Au delà de ça, la fondation de l’Église du Remède et l'incroyable ascension de Yharnam étaient tous les deux raisonnablement bien documentés.
Quelques recherches supplémentaires avaient prouvé que leur peste auto-infligée avait été quelque chose qui s'était développé dans le temps, avec de plus en plus de citoyens étant infectés. La réponse de l'église face à cette peste fut cependant un choc pour les Conjureurs de Sorts qui l'avaient découvert.
L'église avait créé une division dans son clergé spécifiquement pour 'chasser les bêtes'. Dans les faits, des gens dont le seul travail était de chasser et de tuer ces infectés.
Malheureusement, la plupart des bêtes étant résistantes à la magie, les baguettes se révélèrent peu efficaces. Et ils rabattirent sur les haches, épées, lances et toute une variété d'armes spécialement modifiées.
Ce qui amena à son tour à la découverte déplaisante que ces 'chasseurs' étaient souvent blessés pendant leur devoir et avaient donc toujours plus besoin de 'soin du sang', jusqu'à ce qu'ils se transforment en les bêtes qu'ils chassaient.

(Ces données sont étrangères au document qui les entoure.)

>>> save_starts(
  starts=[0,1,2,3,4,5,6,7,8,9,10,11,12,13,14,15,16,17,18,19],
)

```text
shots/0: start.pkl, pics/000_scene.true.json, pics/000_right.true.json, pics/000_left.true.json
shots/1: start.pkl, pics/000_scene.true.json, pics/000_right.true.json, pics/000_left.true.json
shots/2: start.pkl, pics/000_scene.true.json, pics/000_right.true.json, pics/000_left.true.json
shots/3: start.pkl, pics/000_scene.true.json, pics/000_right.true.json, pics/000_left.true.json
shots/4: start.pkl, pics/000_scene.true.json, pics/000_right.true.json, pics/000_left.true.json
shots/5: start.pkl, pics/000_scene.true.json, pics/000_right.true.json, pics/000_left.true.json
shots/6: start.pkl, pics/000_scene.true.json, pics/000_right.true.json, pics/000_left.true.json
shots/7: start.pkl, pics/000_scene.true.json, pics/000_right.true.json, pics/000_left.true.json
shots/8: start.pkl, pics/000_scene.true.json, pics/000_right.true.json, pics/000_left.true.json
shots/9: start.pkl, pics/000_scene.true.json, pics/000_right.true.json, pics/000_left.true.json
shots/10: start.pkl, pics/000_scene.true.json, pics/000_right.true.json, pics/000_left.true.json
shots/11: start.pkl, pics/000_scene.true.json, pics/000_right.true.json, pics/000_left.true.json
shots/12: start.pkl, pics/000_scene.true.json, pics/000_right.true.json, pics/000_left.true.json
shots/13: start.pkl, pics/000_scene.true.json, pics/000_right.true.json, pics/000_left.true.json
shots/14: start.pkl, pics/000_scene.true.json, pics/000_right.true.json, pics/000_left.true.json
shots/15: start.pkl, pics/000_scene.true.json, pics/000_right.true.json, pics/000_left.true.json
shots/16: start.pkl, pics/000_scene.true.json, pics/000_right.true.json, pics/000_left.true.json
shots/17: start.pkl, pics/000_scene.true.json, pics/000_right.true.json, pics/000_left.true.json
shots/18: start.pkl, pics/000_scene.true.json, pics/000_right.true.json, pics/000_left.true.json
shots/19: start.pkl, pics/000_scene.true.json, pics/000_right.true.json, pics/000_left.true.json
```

La meilleure hypothèse quant à la question de savoir pourquoi Yharnam avait été scellée quand elle l'avait été, était que les divisions non combattantes du clergé avaient commencé à se transformer et ça avait été le point de non retour. Bien que les détails exacts avaient été depuis longtemps détruits par le temps et la magie de feu désespérée que nombre de Conjureurs de Sorts avaient eu recours avant de mourir.
XXX
Note de traduction : Concernant les références à Bloodborne, elles ne sont là que parce que l'auteur avait besoin d'une ruine à faire explorer. Ça n'impactera pas votre expérience de lecture si vous ne connaissez pas le jeu.